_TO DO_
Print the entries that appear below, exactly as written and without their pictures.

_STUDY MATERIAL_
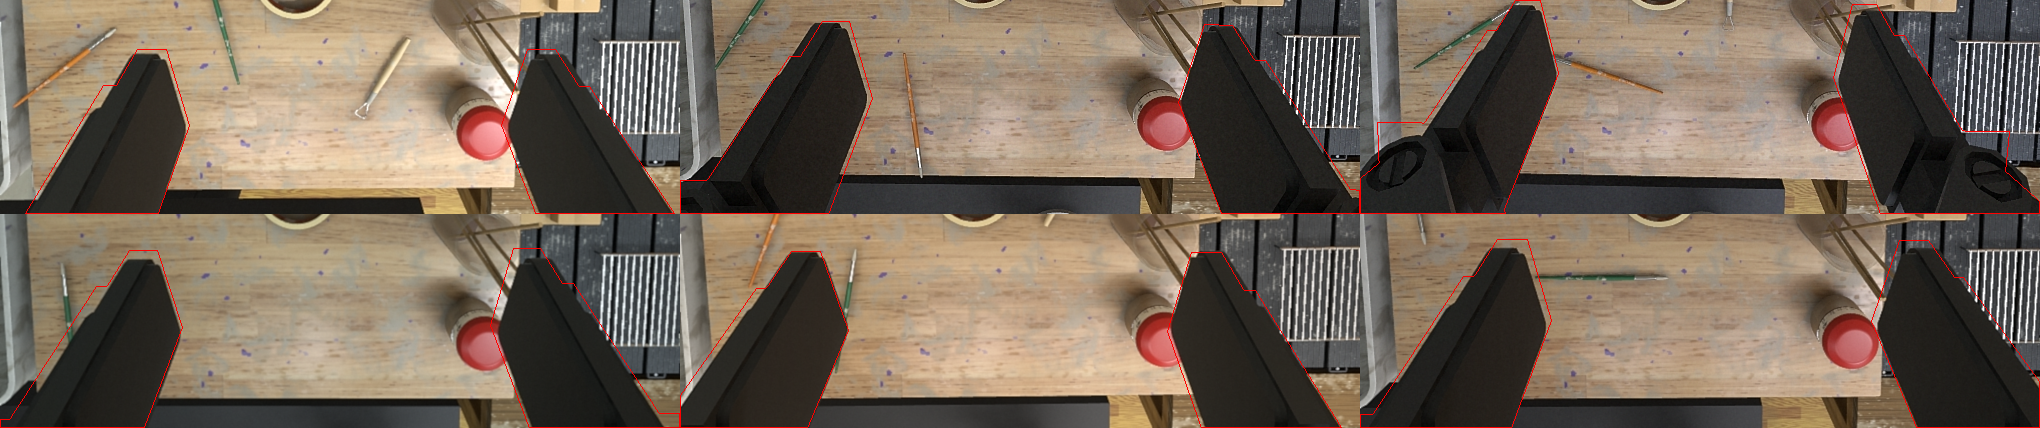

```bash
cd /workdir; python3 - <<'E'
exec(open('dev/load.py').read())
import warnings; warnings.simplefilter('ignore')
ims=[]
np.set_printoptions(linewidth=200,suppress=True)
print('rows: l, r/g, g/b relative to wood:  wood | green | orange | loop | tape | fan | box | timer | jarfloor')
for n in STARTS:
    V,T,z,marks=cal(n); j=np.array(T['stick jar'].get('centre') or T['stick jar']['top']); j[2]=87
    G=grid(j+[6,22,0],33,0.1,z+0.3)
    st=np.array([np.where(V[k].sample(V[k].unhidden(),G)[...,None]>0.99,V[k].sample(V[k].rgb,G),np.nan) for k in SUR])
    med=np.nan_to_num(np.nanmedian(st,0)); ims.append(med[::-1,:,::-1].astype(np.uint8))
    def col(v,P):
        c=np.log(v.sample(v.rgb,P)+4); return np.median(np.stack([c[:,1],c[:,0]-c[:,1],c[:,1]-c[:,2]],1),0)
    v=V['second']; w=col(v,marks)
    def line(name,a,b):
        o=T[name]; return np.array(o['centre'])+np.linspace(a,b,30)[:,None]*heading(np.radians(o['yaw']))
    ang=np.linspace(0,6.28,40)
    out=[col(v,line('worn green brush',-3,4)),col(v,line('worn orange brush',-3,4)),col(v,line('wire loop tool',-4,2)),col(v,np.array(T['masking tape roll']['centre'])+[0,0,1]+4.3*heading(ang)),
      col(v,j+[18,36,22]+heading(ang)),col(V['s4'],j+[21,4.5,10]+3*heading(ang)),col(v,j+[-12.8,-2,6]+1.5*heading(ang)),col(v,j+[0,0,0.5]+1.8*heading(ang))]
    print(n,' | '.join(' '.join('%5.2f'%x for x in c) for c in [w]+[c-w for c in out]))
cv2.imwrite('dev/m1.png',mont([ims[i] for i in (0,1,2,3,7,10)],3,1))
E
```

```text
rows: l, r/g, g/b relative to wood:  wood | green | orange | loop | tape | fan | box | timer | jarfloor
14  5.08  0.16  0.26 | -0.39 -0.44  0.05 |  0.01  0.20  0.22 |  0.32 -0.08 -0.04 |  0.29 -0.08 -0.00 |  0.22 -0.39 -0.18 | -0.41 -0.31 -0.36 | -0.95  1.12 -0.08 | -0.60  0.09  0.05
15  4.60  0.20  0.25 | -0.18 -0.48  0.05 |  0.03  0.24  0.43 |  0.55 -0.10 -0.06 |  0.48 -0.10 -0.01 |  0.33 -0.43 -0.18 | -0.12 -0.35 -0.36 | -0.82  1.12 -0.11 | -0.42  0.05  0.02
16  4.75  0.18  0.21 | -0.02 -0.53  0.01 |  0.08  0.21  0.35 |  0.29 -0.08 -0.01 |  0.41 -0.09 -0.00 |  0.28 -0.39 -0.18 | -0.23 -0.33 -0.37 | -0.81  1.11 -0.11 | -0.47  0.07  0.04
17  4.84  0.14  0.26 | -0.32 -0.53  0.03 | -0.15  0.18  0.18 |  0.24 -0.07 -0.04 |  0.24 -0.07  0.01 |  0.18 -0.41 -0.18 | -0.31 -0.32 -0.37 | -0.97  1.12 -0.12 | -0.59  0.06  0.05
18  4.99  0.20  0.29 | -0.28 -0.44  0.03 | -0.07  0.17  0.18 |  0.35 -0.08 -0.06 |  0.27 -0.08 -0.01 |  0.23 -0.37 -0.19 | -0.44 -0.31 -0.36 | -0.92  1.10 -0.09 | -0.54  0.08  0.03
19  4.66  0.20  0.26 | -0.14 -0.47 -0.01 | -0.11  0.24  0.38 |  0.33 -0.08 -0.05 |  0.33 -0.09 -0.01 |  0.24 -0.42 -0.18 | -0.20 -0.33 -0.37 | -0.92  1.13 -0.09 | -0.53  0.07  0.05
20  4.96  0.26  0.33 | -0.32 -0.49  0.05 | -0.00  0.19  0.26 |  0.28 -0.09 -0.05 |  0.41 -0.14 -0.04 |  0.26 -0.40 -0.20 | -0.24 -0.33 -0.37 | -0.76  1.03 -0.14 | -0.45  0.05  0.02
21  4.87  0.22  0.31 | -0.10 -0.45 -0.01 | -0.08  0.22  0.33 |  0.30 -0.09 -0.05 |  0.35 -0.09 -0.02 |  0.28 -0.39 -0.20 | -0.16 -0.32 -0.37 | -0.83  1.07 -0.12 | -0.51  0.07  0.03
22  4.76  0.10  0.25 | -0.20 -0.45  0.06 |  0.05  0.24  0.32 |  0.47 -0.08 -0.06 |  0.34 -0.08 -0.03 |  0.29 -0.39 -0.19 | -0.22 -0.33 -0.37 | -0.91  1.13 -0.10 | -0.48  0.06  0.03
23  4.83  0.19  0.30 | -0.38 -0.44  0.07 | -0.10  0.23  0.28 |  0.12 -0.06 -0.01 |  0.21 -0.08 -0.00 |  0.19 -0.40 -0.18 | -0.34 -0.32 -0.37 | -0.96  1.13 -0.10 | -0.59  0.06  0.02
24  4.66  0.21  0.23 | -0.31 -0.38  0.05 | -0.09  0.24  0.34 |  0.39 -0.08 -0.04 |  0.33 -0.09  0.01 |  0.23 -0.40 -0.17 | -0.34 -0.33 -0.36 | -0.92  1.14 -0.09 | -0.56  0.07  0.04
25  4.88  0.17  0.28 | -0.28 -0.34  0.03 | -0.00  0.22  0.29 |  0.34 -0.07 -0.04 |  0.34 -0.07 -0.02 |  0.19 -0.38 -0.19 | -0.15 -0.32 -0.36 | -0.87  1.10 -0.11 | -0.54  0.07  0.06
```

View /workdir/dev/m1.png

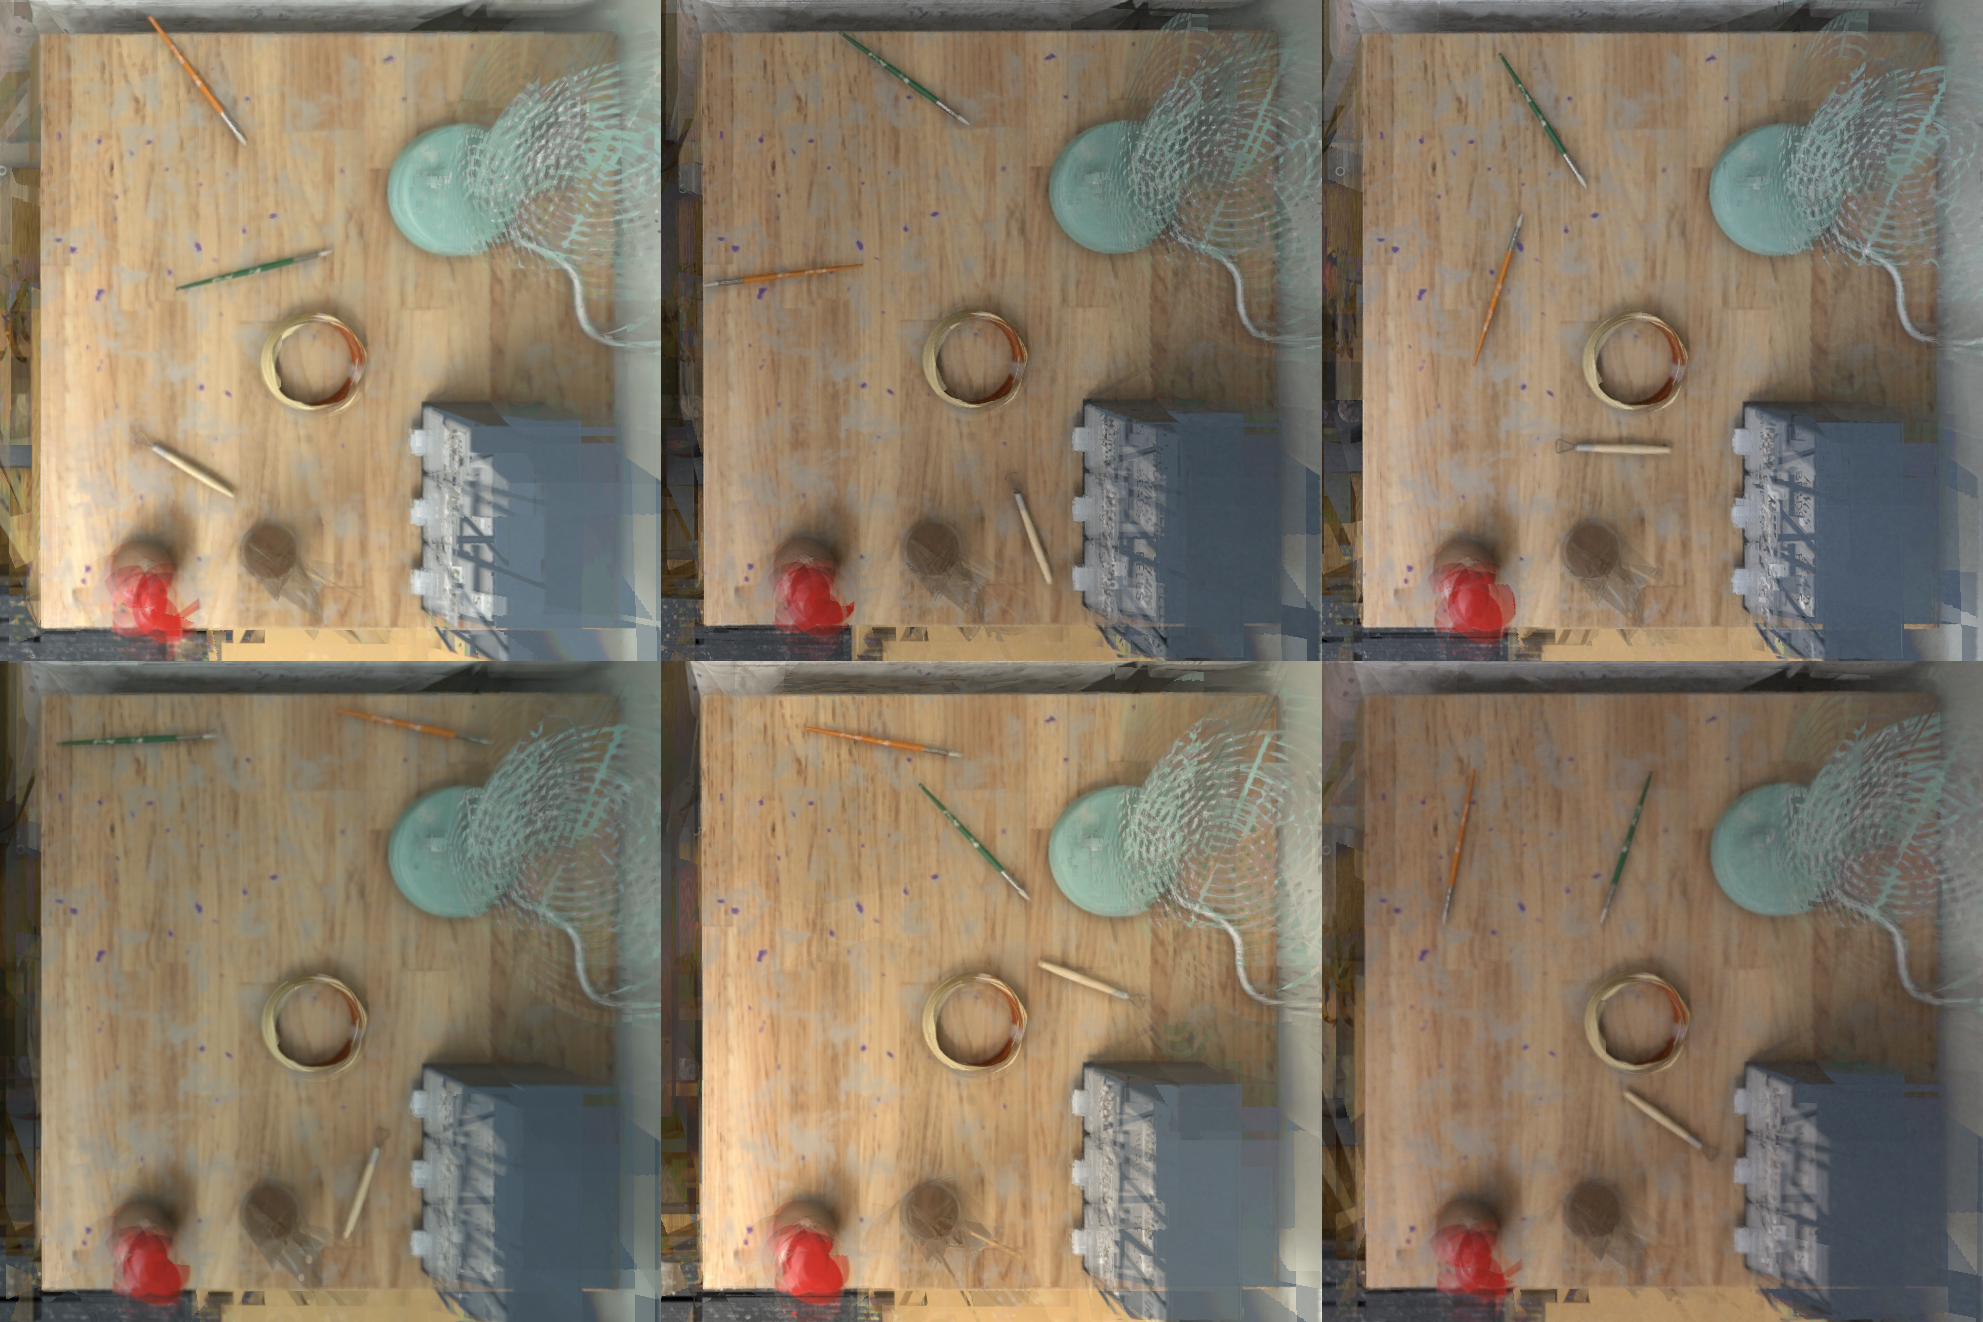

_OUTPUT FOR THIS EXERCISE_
```bash
cd /workdir; python3 - <<'E'
exec(open('dev/load.py').read())
import warnings; warnings.simplefilter('ignore')
ims=[]
np.set_printoptions(linewidth=200,suppress=True)
print('rows: l, r/g, g/b relative to wood:  wood | green | orange | loop | tape | fan | box | timer | jarfloor')
for n in STARTS:
    V,T,z,marks=cal(n); j=np.array(T['stick jar'].get('centre') or T['stick jar']['top']); j[2]=87
    G=grid(j+[6,22,0],33,0.1,z+0.3)
    st=np.array([np.where(V[k].sample(V[k].unhidden(),G)[...,None]>0.99,V[k].sample(V[k].rgb,G),np.nan) for k in SUR])
    med=np.nan_to_num(np.nanmedian(st,0)); ims.append(med[::-1,:,::-1].astype(np.uint8))
    def col(v,P):
        c=np.log(v.sample(v.rgb,P)+4); return np.median(np.stack([c[:,1],c[:,0]-c[:,1],c[:,1]-c[:,2]],1),0)
    v=V['second']; w=col(v,marks)
    def line(name,a,b):
        o=T[name]; return np.array(o['centre'])+np.linspace(a,b,30)[:,None]*heading(np.radians(o['yaw']))
    ang=np.linspace(0,6.28,40)
    out=[col(v,line('worn green brush',-3,4)),col(v,line('worn orange brush',-3,4)),col(v,line('wire loop tool',-4,2)),col(v,np.array(T['masking tape roll']['centre'])+[0,0,1]+4.3*heading(ang)),
      col(v,j+[18,36,22]+heading(ang)),col(V['s4'],j+[21,4.5,10]+3*heading(ang)),col(v,j+[-12.8,-2,6]+1.5*heading(ang)),col(v,j+[0,0,0.5]+1.8*heading(ang))]
    print(n,' | '.join(' '.join('%5.2f'%x for x in c) for c in [w]+[c-w for c in out]))
cv2.imwrite('dev/m1.png',mont([ims[i] for i in (0,1,2,3,7,10)],3,1))
E
```

```text
rows: l, r/g, g/b relative to wood:  wood | green | orange | loop | tape | fan | box | timer | jarfloor
14  5.08  0.16  0.26 | -0.39 -0.44  0.05 |  0.01  0.20  0.22 |  0.32 -0.08 -0.04 |  0.29 -0.08 -0.00 |  0.22 -0.39 -0.18 | -0.41 -0.31 -0.36 | -0.95  1.12 -0.08 | -0.60  0.09  0.05
15  4.60  0.20  0.25 | -0.18 -0.48  0.05 |  0.03  0.24  0.43 |  0.55 -0.10 -0.06 |  0.48 -0.10 -0.01 |  0.33 -0.43 -0.18 | -0.12 -0.35 -0.36 | -0.82  1.12 -0.11 | -0.42  0.05  0.02
16  4.75  0.18  0.21 | -0.02 -0.53  0.01 |  0.08  0.21  0.35 |  0.29 -0.08 -0.01 |  0.41 -0.09 -0.00 |  0.28 -0.39 -0.18 | -0.23 -0.33 -0.37 | -0.81  1.11 -0.11 | -0.47  0.07  0.04
17  4.84  0.14  0.26 | -0.32 -0.53  0.03 | -0.15  0.18  0.18 |  0.24 -0.07 -0.04 |  0.24 -0.07  0.01 |  0.18 -0.41 -0.18 | -0.31 -0.32 -0.37 | -0.97  1.12 -0.12 | -0.59  0.06  0.05
18  4.99  0.20  0.29 | -0.28 -0.44  0.03 | -0.07  0.17  0.18 |  0.35 -0.08 -0.06 |  0.27 -0.08 -0.01 |  0.23 -0.37 -0.19 | -0.44 -0.31 -0.36 | -0.92  1.10 -0.09 | -0.54  0.08  0.03
19  4.66  0.20  0.26 | -0.14 -0.47 -0.01 | -0.11  0.24  0.38 |  0.33 -0.08 -0.05 |  0.33 -0.09 -0.01 |  0.24 -0.42 -0.18 | -0.20 -0.33 -0.37 | -0.92  1.13 -0.09 | -0.53  0.07  0.05
20  4.96  0.26  0.33 | -0.32 -0.49  0.05 | -0.00  0.19  0.26 |  0.28 -0.09 -0.05 |  0.41 -0.14 -0.04 |  0.26 -0.40 -0.20 | -0.24 -0.33 -0.37 | -0.76  1.03 -0.14 | -0.45  0.05  0.02
21  4.87  0.22  0.31 | -0.10 -0.45 -0.01 | -0.08  0.22  0.33 |  0.30 -0.09 -0.05 |  0.35 -0.09 -0.02 |  0.28 -0.39 -0.20 | -0.16 -0.32 -0.37 | -0.83  1.07 -0.12 | -0.51  0.07  0.03
22  4.76  0.10  0.25 | -0.20 -0.45  0.06 |  0.05  0.24  0.32 |  0.47 -0.08 -0.06 |  0.34 -0.08 -0.03 |  0.29 -0.39 -0.19 | -0.22 -0.33 -0.37 | -0.91  1.13 -0.10 | -0.48  0.06  0.03
23  4.83  0.19  0.30 | -0.38 -0.44  0.07 | -0.10  0.23  0.28 |  0.12 -0.06 -0.01 |  0.21 -0.08 -0.00 |  0.19 -0.40 -0.18 | -0.34 -0.32 -0.37 | -0.96  1.13 -0.10 | -0.59  0.06  0.02
24  4.66  0.21  0.23 | -0.31 -0.38  0.05 | -0.09  0.24  0.34 |  0.39 -0.08 -0.04 |  0.33 -0.09  0.01 |  0.23 -0.40 -0.17 | -0.34 -0.33 -0.36 | -0.92  1.14 -0.09 | -0.56  0.07  0.04
25  4.88  0.17  0.28 | -0.28 -0.34  0.03 | -0.00  0.22  0.29 |  0.34 -0.07 -0.04 |  0.34 -0.07 -0.02 |  0.19 -0.38 -0.19 | -0.15 -0.32 -0.36 | -0.87  1.10 -0.11 | -0.54  0.07  0.06
```

View /workdir/dev/m1.png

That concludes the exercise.